SO WHAT DOES THE PUBLIC ACTUALLY KNOW?

  Zogby International just completed recent poll about the knowledge of people who voted for Obama.  They asked 512 Obama voters 12 different questions.  Here are some interesting findings.

- only 17% of Obama supporters knew that he won his first election by getting all his opponents removed from        the ballot.
- only 12%  knew that Obama said his economic policies would likely bankrupt the coal industry.
- only 28% knew that Biden quit a previous Presidential campaign because he plagiarized a speech.
- only 43% knew which party controlled Congress leading up the the election.
- only 54% of those polled were able to answer at least 1/2 of the 12 questions correctly.

On the flip side, while they weren't generally knowledgeable about Obama, they were aware of the GOP:

- 94% knew that Governor Palin's daughter was pregnant.
- 86% knew that the GOP spent $150,000 on clothes for Palin.
- 81% knew that McCain was unable to identify how many houses he owns.
- 87% identified Governor Palin as saying she "could see Russia from her house", even though she never said           that (it was a SNL skit)

  This poll does not expose Obama voters as moronic.  I think what it reports is where Obama supporters get their information.    In previous blogs I have asserted that the media representation of the campaigns was a little off-kilter, something now being echoed in places like Newsweek.  If people are so aware of the negatives surrounding the GOP candidate, and oblivious to the negatives surrounding the Democrat candidate, the natural conclusion would be to vote for one you view more favorably.  Carrying that over, how would that impact the perception of the sitting Republican President?

GOING DOWN IN HISTORY

  History has its own judges, and it isn't really possible to say how they'll interpret things.  Napoleon was fond of saying "What is History but a myth agreed upon."  Historians have the maddening tendency to report things the way they want to, and they won't stop now.  The War in Iraq has suffered quite a few set backs to be sure, but so did WWII.  People are generally taught that FDR's New Deal helped the country recover from the Great Depression, but economist at UCLA have said it lengthened it by 7 years.  Who knows how historians will decide to sum up the current Administration.  

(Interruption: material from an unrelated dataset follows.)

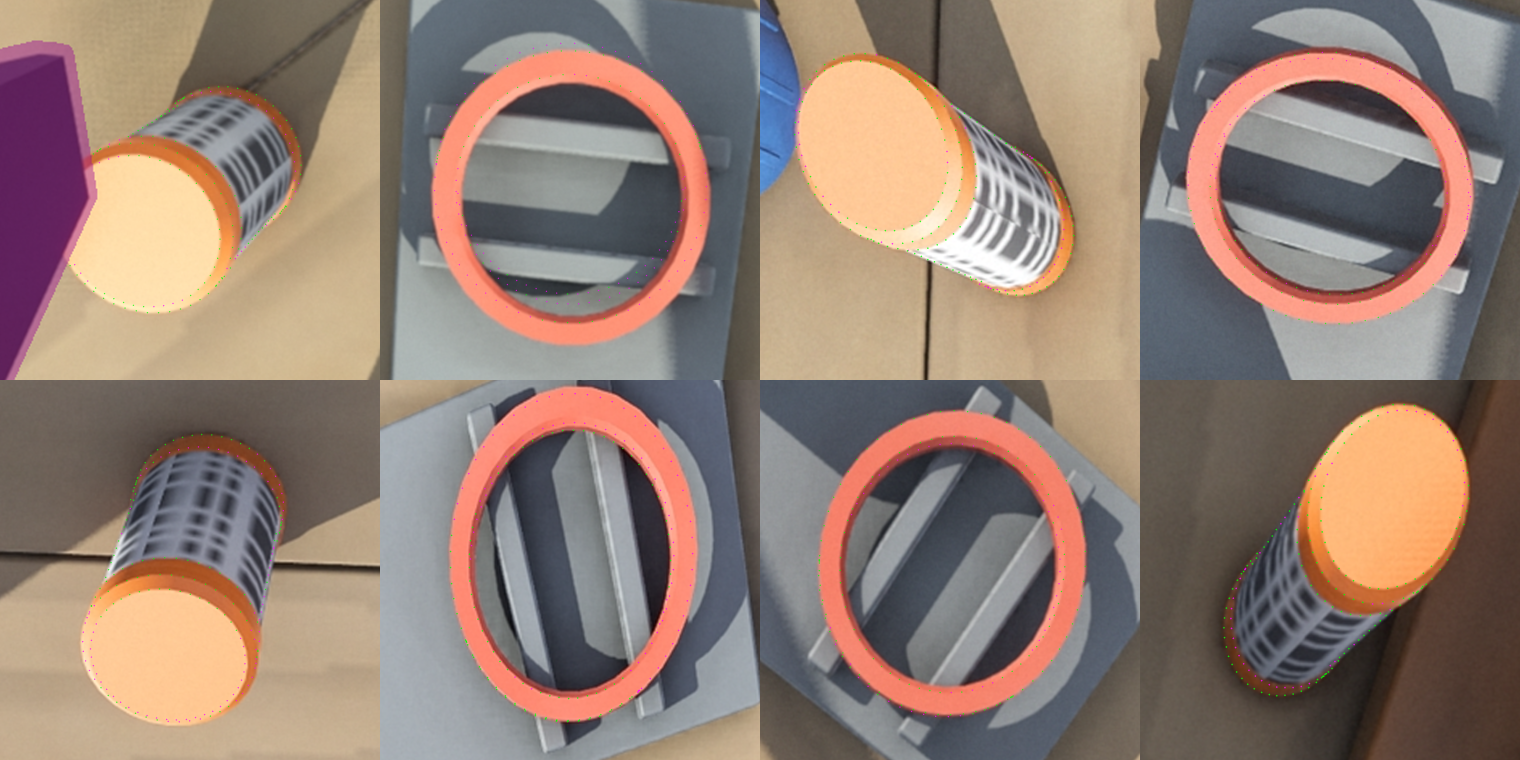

  President Bush is by no means perfect, but I don't think he has gotten a fair shake either.  Historians can write whatever they want, and they will.  And then some bureaucrat in Washington will read the different books and decide what he/she thinks should be taught.  And our kids will grow up believing it.  What needs to be avoided is teaching opinions.  For instance: instead of teaching "FDR's New Deal saved our nation," teach "FRD introduced the New Deal, which did this and that" along with "FDR was president for almost 10 years before the Great Depression ended."  Let people make up their own minds about how effective the New Deal was.  Currently we teach too much opinion, not enough fact.  The Zobgy poll exposes that, if it does nothing else.

  In the end, I don't know what the Bush Legacy will be.  Certainly it hasn't been realized yet.  It takes a long time to know how each policy decision will impact the future (It took over 30 years for Carter's decision not to support the Shah in the Iranian Revolution to produce an Islamic government creating nuclear weapons).  The fact that people are already forming their opinions demonstrates our own hubris, our partisan nature, and our lack of perspective.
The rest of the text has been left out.